O problema não é o Maracanã

Por recomendação da PMERJ, a CBF transferiu a partida para o Maracanã, sem consultar o Flamengo. Medida absurda.

Maracanã vermelho em jogo do Flamengo -Foto: Gilvan de Souza
ESPN FC: Por Marcos Almeida

Aplicador de 8 cartões amarelos, Marcelo Aparecido de Souza desfilou com um copo plástico, em mãos, após o primeiro gol do Flamengo. De acordo com relatos, a torcida caçava o autor do impropério. Com um resto de líquido, o ameaçador objeto foi retirado do campo de jogo. Não se cogitou ter simplesmente se desvinculado de uma mão qualquer em meio à euforia do gol. Não foi lembrado que ali havia um copo plástico justamente para que, em caso como esses, não haja feridos.

Precisa-se, sempre, de culpados. Impressiona a necessidade humana de apontar alguém “pior” para que o “eu” se sinta bem. Como o Campeonato Brasileiro, a sociedade se nivela por baixo.

Além da Ilha do Urubu

Será disputado Flamengo e Vasco, na semana que vem. Por recomendação da PMERJ, a CBF transferiu a partida para o Maracanã, sem consultar o Flamengo. Medida absurda.

Além de simplesmente não poder mandar o jogo em seu estádio, sendo que tem todos os laudos e certificações para tal, o Flamengo terá de arcar com a taxação absurda imposta para se jogar no Maracanã.

Maracanã tirado do povo pelas autoridades, entregue a uma Odebrecht que parece tender a sugar o esporte, a grama, a alma; até que reste apenas concreto.
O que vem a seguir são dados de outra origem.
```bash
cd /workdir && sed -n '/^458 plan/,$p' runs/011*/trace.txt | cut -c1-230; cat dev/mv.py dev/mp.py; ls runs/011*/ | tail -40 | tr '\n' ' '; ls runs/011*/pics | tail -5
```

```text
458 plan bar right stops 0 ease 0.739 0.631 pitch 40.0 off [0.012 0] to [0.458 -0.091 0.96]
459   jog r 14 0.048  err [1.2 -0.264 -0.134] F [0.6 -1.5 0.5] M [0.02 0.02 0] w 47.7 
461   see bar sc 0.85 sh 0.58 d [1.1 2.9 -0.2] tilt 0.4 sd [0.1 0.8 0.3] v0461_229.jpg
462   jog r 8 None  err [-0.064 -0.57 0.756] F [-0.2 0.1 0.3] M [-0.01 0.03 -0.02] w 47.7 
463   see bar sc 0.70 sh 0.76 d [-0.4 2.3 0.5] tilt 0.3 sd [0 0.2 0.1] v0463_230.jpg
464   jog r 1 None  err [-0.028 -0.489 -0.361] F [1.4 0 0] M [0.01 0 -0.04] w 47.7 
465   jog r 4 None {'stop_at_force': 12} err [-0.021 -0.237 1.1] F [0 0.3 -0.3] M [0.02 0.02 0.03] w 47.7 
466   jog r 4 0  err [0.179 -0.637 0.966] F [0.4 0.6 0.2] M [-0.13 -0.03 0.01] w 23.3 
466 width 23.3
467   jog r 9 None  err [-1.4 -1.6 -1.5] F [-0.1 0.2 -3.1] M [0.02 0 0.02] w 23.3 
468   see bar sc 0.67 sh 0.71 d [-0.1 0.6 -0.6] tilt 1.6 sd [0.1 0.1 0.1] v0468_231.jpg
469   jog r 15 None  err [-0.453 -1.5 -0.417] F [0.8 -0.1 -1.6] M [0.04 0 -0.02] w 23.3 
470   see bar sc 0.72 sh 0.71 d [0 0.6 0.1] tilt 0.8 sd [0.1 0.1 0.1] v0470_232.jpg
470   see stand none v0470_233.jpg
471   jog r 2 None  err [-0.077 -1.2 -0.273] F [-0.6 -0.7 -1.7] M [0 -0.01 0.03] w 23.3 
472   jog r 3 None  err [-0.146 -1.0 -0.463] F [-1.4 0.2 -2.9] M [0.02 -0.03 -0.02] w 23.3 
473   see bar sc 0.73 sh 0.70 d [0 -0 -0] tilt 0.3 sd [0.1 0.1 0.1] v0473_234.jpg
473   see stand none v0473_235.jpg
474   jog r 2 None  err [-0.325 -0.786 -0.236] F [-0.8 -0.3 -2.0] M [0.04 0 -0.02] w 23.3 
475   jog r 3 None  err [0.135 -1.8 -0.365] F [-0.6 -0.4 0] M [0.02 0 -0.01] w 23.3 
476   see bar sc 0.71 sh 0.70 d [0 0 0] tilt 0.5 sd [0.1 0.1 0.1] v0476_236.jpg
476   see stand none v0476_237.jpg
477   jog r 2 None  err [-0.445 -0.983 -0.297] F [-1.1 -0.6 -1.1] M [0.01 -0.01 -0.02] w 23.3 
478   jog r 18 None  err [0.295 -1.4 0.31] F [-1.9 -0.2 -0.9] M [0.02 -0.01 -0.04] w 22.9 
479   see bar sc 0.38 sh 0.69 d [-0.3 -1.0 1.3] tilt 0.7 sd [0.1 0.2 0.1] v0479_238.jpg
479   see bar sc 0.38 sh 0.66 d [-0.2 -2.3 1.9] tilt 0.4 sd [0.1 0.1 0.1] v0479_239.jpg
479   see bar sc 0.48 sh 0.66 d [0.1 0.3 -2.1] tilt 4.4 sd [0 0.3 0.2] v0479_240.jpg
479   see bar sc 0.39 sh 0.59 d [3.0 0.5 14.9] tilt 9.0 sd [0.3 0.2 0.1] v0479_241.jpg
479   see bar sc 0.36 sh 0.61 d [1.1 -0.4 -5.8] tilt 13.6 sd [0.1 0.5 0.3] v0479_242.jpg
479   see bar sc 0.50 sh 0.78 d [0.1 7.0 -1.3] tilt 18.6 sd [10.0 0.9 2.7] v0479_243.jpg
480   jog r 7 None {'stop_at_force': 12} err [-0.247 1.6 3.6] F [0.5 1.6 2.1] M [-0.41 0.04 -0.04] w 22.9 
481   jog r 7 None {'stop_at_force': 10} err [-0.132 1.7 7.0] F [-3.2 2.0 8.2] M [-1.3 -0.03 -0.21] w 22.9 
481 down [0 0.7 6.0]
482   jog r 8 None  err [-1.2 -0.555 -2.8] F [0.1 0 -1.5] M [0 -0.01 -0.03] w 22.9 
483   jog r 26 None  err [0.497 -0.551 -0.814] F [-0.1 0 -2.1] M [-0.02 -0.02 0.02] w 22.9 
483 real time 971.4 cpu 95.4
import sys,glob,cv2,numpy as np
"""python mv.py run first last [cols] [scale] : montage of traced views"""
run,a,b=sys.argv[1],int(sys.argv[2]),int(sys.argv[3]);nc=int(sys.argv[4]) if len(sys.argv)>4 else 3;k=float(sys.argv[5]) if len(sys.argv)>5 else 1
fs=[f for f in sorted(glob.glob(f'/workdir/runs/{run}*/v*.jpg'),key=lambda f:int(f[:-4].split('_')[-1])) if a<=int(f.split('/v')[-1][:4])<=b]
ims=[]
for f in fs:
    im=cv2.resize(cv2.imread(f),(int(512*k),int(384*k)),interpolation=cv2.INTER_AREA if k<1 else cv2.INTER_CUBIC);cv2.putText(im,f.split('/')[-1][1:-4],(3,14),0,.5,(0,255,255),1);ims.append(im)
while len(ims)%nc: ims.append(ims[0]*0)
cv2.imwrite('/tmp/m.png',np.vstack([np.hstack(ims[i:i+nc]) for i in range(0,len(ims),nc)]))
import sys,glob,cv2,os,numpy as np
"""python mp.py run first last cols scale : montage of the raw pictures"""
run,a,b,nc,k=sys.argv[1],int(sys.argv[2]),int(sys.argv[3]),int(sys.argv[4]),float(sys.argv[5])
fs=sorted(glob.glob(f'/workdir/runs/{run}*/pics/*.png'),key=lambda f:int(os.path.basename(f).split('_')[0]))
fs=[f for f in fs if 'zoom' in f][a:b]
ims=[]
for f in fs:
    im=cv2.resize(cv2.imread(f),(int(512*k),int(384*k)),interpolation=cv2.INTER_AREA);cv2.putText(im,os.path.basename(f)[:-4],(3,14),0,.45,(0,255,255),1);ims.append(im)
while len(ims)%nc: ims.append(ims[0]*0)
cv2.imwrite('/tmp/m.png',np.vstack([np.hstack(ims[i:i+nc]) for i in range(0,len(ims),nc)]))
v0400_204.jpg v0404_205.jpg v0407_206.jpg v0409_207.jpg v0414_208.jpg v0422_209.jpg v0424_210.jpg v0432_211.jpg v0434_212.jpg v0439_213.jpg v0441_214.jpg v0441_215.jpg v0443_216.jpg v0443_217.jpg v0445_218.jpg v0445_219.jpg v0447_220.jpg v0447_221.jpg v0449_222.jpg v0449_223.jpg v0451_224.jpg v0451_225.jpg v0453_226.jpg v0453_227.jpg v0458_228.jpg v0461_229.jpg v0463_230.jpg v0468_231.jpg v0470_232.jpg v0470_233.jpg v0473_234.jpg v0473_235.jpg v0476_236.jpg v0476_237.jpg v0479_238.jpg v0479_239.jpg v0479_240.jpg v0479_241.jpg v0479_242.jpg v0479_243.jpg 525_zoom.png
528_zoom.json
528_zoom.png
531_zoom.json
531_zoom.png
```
Admito que parte de mim vê com um pouco de bons olhos a (volto a dizer) absurda medida da CBF. Clássico tem de ser disputado no Maracanã, com torcida dividida (não será o caso). A situação no Rio de Janeiro propicia, cada vez mais, que os clássicos sejam disputados em outros estádios, com proporção desigual de torcedores.

O problema não é o Maracanã. Ele está na Odebrecht, que nada faz para devolver o futebol a seu mais sagrado palco; nas autoridades, que ignoram abusos cometidos pelo consórcio; nos clubes, que levam à vida real os memes da internet, alimentando mais e mais uma falsa noção de rivalidade que, acima de tudo, prejudica o esporte carioca.

Nesse ano, já tivemos o Clássico dos Milhões para 6.979 pessoas. Que, no futuro, ao menos possamos ainda chamá-lo de clássico.